A decisão, tomada pelo presidente da Corte, ministro Edson Fachin, alcança situações de violência comunitária, profissional, institucional ou eleitoral, e obriga juízes a examinar todo pedido urgente antes de repassá-lo a outra instância.
Origem no interior de Minas
O caso julgado teve início em uma ameaça sofrida por uma mulher perseguida por um vizinho, cujo pedido de proteção havia sido negado pelo Tribunal de Justiça de Minas Gerais. O Ministério Público estadual recorreu ao STF contestando essa negativa, argumentando que as medidas protetivas representam ferramenta central na prevenção da violência contra mulheres.
Ao votar, Fachin sustentou que a condição de a vítima ser mulher define o caráter da violência de gênero, independentemente do local em que os atos acontecem.
Com base nesse entendimento, agressores identificados nesses novos contextos podem ter armas apreendidas ou restritas, ser proibidos de se aproximar da vítima, de parentes e de testemunhas, além de serem obrigados a participar de programas de reeducação ou se submeter a monitoramento eletrônico.
Violência política entra no radar
O ministro Flávio Dino defendeu a inclusão da violência política de gênero entre as hipóteses cobertas pela lei, por entender que agressões físicas e simbólicas afastam mulheres da disputa eleitoral. Segundo dados citados no julgamento, elas somam 35% das candidaturas em 2026 e 22% das disputas ao Senado.
A Corte também determinou mudança na tramitação dos pedidos urgentes: juízes não poderão mais recusar análise sob a justificativa de que o caso foge à sua competência.
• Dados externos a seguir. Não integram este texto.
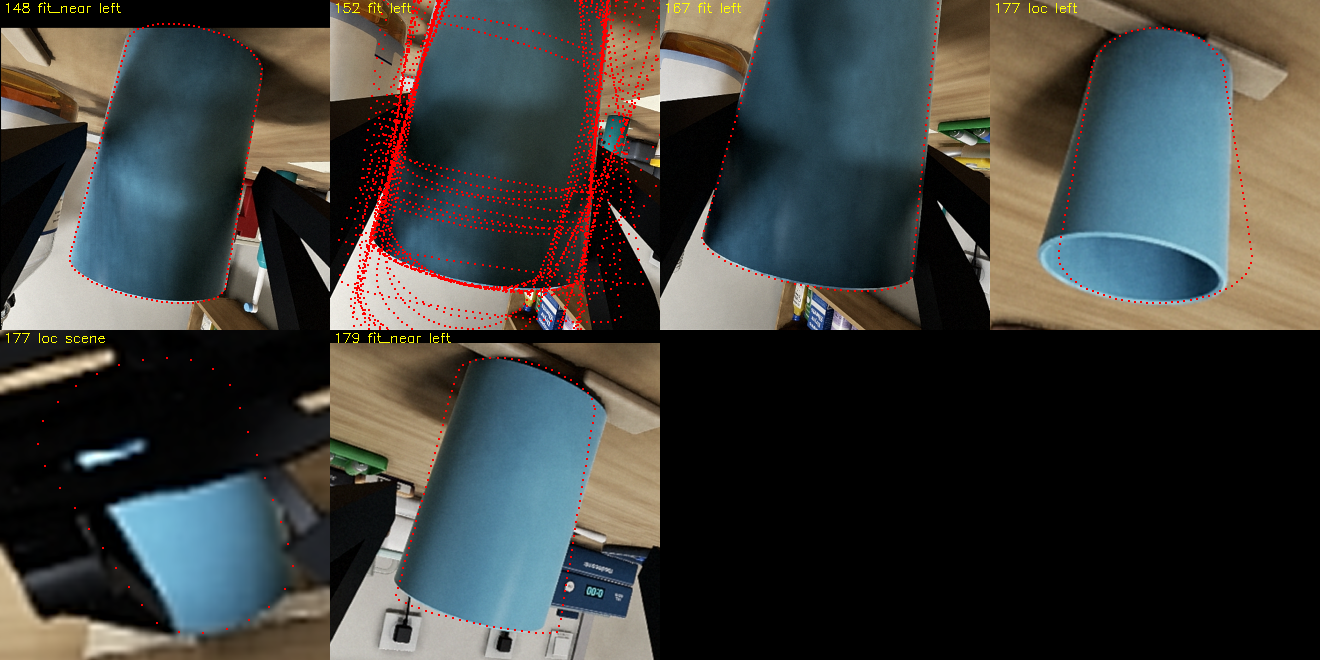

A decisão cabe ao magistrado, que depois encaminha o processo à Vara Especializada em Violência contra a Mulher, quando existente, ou ao juízo responsável.
Segundo a promotora de Justiça Denise Guerzoni, do Ministério Público de Minas Gerais, que apresentou a tese no STF em maio, o entendimento “fortalece o compromisso do Estado brasileiro com os tratados internacionais e com a proteção integral da mulher”.
O Atlas da Violência 2026, do Instituto de Pesquisa Econômica Aplicada, citado por Fachin durante o julgamento, apontou 293.842 mulheres vítimas de violência não letal no país, das quais cerca de dois terços registraram os episódios em contexto doméstico.
Por ter repercussão geral, a decisão deverá orientar processos semelhantes em todos os tribunais brasileiros.